O novo artigo foi o primeiro passo significativo para resolver essa questão.

“É um resultado muito forte e também muito surpreendente”, disse Tomoyuki Morimae, pesquisador de criptografia quântica do Instituto Yukawa de Física Teórica em Kyoto.

A série de resultados recentes sugere que o problema aparentemente inócuo de distinguir dois estados quânticos não é apenas difícil, mas quase inconcebivelmente difícil – muito além do alcance dos algoritmos quânticos normais e ainda mais exóticos.

Isso é uma boa notícia para a criptografia, mas também tem implicações mais amplas para problemas computacionais cujas entradas são estados quânticos.

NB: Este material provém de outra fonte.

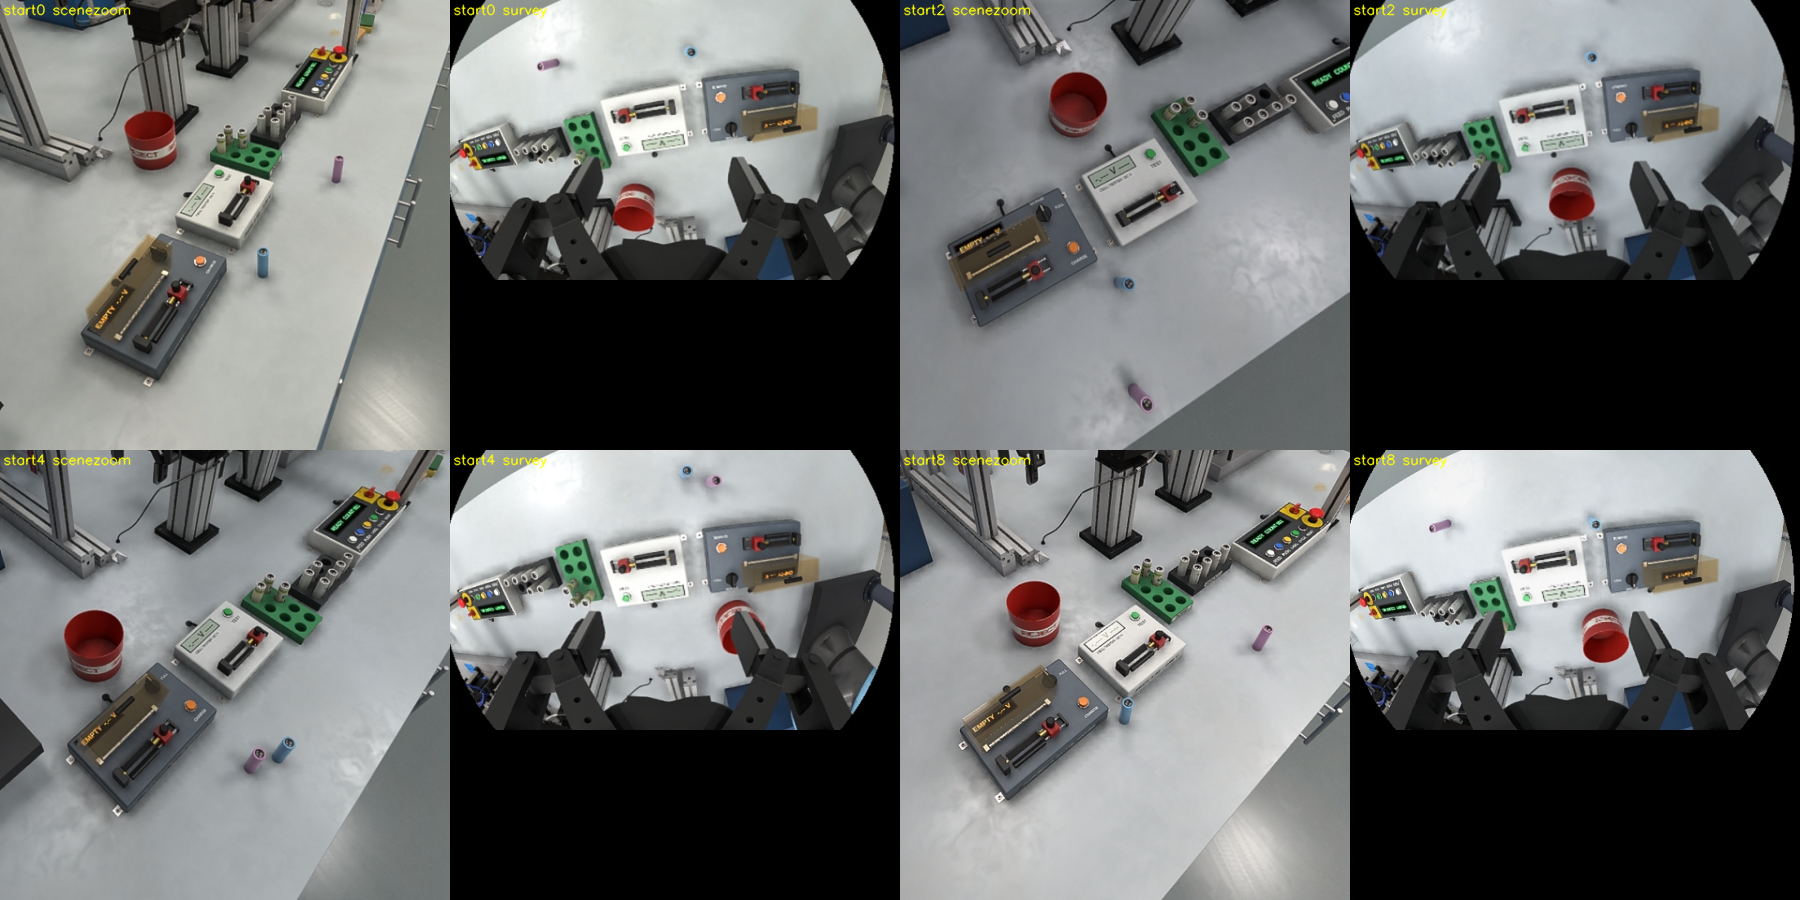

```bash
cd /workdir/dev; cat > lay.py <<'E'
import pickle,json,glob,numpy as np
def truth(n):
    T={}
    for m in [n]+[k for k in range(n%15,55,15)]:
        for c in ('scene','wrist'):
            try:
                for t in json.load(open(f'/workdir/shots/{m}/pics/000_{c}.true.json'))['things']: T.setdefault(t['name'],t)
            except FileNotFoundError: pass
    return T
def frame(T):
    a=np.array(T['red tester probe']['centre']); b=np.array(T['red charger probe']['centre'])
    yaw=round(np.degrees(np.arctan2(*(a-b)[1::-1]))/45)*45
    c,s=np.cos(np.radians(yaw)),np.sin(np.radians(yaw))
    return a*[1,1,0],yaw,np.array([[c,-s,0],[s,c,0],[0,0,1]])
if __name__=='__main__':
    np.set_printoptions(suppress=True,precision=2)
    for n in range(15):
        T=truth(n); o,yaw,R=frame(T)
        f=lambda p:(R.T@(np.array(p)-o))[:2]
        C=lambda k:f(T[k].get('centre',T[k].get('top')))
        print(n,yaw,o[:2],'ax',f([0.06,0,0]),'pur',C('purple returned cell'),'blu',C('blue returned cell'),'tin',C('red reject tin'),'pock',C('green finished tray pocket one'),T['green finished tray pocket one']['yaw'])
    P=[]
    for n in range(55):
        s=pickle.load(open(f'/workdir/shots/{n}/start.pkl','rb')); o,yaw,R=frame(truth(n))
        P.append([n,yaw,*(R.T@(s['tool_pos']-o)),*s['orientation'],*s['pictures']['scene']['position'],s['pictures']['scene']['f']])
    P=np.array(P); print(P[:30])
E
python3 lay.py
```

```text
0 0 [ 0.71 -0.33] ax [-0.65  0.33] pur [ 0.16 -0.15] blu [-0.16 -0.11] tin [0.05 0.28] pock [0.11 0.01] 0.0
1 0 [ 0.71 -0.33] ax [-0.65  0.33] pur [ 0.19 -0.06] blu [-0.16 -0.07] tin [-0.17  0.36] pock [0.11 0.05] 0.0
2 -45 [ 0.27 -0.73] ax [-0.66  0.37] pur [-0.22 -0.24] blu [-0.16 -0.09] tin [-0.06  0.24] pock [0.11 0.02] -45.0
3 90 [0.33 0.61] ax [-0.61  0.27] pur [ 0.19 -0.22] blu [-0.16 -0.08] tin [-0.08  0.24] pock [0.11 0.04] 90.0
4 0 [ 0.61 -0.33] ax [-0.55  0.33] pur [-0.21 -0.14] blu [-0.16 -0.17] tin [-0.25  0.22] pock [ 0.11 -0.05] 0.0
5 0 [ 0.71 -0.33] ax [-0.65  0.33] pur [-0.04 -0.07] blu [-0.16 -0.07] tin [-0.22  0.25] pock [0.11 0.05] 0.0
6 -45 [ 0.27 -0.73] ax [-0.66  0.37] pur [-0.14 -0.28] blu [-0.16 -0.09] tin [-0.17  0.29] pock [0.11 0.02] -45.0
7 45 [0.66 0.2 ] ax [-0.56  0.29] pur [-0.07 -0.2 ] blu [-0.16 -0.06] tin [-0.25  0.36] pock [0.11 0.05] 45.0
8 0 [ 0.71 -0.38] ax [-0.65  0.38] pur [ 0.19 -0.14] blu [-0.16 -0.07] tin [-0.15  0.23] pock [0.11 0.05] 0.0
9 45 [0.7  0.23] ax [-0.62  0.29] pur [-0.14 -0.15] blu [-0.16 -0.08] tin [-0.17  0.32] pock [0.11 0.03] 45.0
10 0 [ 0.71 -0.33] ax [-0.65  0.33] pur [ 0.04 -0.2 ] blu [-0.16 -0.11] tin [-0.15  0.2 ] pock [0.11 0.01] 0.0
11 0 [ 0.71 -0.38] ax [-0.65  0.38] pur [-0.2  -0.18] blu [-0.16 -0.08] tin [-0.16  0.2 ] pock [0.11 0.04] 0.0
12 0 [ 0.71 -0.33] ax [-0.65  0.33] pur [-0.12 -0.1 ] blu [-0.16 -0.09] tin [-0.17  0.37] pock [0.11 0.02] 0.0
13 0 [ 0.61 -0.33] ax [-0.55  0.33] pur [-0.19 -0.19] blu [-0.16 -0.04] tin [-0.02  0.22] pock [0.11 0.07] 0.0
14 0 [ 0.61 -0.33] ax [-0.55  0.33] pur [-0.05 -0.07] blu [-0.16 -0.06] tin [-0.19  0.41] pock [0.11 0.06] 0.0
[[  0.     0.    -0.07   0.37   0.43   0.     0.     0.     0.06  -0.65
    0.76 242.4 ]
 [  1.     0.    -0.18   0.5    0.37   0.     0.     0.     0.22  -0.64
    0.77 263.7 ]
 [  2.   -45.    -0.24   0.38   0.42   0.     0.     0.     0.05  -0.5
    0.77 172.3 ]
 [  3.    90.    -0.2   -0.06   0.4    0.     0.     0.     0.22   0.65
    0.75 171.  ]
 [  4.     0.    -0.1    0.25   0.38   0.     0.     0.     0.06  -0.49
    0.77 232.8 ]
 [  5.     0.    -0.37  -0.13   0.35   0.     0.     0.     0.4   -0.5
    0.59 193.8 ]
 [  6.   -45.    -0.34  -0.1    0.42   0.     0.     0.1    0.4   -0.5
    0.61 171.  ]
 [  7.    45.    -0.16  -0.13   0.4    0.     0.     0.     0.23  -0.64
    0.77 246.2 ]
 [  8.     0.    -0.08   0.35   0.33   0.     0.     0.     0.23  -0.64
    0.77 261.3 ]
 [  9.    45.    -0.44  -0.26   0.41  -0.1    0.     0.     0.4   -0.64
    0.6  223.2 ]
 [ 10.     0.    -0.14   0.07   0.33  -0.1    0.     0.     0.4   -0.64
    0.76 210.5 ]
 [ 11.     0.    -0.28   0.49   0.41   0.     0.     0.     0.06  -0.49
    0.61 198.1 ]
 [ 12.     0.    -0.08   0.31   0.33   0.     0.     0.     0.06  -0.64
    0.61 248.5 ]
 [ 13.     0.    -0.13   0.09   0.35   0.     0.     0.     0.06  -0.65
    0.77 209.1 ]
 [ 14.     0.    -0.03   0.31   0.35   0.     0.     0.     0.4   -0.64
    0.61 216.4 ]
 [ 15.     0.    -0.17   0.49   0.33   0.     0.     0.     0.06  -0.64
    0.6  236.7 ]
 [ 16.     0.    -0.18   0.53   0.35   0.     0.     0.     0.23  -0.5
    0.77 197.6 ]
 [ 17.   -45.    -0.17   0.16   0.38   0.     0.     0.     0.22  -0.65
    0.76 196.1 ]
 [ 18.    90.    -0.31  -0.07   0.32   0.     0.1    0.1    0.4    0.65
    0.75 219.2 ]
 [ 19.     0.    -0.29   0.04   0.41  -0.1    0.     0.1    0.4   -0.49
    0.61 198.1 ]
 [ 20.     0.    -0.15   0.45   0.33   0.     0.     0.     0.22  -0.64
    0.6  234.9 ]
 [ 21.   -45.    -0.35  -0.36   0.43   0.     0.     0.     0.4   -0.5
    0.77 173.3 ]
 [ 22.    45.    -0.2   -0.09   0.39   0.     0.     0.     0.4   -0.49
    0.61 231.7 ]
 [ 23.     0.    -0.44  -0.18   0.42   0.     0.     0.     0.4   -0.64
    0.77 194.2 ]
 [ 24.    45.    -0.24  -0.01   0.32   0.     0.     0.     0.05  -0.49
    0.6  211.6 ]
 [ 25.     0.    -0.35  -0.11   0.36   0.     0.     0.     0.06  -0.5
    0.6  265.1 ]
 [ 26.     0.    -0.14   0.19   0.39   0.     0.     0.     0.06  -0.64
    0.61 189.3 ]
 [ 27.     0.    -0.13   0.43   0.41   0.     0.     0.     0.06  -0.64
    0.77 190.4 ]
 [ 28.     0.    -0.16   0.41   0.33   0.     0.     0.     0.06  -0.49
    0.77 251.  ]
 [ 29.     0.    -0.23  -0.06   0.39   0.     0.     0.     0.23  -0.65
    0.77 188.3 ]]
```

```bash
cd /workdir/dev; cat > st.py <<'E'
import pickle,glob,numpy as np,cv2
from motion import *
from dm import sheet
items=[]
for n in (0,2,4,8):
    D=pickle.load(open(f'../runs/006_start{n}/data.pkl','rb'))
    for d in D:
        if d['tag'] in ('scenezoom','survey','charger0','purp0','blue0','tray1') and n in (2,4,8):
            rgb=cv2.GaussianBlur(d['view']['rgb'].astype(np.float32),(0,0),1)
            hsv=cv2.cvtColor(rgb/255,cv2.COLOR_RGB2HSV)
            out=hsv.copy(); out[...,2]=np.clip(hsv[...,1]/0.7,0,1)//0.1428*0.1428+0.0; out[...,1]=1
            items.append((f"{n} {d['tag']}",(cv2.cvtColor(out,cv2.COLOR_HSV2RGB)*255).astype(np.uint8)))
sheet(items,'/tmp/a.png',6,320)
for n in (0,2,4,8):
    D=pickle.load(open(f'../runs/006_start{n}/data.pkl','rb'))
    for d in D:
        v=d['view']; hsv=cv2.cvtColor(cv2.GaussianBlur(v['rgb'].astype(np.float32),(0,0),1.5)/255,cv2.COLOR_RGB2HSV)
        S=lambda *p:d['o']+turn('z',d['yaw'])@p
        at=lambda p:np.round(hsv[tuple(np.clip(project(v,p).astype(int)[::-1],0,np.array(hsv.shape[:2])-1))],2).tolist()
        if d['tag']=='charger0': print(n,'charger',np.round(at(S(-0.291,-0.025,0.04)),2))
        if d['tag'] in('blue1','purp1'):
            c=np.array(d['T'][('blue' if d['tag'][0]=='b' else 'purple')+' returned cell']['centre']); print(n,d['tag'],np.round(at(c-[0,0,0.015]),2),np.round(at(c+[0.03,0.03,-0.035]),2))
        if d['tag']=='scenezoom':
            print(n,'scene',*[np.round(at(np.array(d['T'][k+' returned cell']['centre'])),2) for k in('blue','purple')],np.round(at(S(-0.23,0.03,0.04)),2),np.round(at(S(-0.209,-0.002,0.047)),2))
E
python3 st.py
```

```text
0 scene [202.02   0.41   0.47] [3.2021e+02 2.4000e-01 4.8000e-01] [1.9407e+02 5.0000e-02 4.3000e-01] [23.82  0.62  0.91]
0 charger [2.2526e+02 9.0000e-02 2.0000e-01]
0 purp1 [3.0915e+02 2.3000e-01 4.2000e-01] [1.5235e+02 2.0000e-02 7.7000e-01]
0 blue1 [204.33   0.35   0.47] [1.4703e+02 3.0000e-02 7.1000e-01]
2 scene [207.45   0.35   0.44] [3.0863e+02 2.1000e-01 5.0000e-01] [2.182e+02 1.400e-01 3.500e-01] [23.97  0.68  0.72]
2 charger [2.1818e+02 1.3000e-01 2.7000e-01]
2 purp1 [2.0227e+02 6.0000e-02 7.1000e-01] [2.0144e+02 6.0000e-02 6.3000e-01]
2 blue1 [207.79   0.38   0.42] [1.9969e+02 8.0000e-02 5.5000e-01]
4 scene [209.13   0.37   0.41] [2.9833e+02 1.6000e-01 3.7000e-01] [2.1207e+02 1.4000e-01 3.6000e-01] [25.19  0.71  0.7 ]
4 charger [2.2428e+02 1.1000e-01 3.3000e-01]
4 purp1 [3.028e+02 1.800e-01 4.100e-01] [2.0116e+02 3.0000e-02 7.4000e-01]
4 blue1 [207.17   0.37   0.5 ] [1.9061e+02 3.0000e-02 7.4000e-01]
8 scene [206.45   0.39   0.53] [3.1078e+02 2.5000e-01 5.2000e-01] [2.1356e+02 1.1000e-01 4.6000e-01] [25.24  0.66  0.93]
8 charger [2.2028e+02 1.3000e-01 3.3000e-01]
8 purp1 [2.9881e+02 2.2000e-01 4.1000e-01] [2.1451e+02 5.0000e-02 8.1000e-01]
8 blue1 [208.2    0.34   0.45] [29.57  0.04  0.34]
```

A teoria tradicional da complexidade parece incapaz de resolver estes problemas.

Compreendê-los verdadeiramente pode exigir uma estrutura teórica radicalmente nova.

“Parece que há algo fundamentalmente diferente no modo como a informação quântica se comporta”, disse Andrea Coladangelo, criptógrafa quântica da Universidade de Washington.

“É provável que haja conexões que também vão além da criptografia.”